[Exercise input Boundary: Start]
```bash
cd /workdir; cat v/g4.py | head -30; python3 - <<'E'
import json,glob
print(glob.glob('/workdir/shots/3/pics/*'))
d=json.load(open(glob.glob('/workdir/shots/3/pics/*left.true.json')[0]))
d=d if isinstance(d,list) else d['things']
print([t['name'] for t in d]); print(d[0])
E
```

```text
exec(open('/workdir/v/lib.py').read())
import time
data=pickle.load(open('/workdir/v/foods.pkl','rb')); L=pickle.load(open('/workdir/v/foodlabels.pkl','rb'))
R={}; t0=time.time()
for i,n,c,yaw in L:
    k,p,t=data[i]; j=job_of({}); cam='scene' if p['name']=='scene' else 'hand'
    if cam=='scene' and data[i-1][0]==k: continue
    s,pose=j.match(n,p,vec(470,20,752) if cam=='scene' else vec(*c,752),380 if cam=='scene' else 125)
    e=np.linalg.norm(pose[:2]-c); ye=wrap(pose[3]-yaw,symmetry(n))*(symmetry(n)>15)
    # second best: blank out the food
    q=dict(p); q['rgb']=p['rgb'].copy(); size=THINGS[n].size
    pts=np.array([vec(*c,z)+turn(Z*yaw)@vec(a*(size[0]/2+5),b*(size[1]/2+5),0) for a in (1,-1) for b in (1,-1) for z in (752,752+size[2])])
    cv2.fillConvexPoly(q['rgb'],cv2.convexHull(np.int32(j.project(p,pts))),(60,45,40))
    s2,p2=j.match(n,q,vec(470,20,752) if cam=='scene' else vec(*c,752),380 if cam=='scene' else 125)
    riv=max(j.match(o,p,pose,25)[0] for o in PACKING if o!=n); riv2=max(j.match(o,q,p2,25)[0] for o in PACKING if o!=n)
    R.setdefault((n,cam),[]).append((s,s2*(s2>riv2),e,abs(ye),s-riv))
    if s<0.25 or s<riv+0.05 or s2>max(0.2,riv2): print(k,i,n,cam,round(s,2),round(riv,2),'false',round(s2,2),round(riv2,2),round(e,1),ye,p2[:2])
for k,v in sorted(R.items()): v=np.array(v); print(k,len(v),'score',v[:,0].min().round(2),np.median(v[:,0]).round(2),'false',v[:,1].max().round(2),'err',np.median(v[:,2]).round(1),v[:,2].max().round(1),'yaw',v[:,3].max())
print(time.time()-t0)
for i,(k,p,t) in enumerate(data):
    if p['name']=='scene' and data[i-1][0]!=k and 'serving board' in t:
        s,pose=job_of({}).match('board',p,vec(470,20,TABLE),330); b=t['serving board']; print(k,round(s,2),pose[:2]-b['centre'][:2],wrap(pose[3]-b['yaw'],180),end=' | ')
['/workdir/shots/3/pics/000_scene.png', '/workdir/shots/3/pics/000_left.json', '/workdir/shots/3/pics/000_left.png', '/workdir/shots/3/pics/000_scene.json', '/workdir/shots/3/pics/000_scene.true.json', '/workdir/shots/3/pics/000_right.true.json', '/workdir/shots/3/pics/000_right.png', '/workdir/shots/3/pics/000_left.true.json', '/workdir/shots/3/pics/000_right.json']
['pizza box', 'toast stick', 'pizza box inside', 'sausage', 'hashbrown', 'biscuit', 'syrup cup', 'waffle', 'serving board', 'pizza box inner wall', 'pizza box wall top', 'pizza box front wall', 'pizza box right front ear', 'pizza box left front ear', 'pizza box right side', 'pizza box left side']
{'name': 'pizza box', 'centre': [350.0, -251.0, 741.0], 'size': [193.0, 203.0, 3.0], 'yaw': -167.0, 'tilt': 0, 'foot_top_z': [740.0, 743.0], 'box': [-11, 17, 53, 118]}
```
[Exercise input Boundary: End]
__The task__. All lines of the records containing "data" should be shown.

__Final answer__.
data=pickle.load(open('/workdir/v/foods.pkl','rb')); L=pickle.load(open('/workdir/v/foodlabels.pkl','rb'))
    k,p,t=data[i]; j=job_of({}); cam='scene' if p['name']=='scene' else 'hand'
    if cam=='scene' and data[i-1][0]==k: continue
for i,(k,p,t) in enumerate(data):
    if p['name']=='scene' and data[i-1][0]!=k and 'serving board' in t:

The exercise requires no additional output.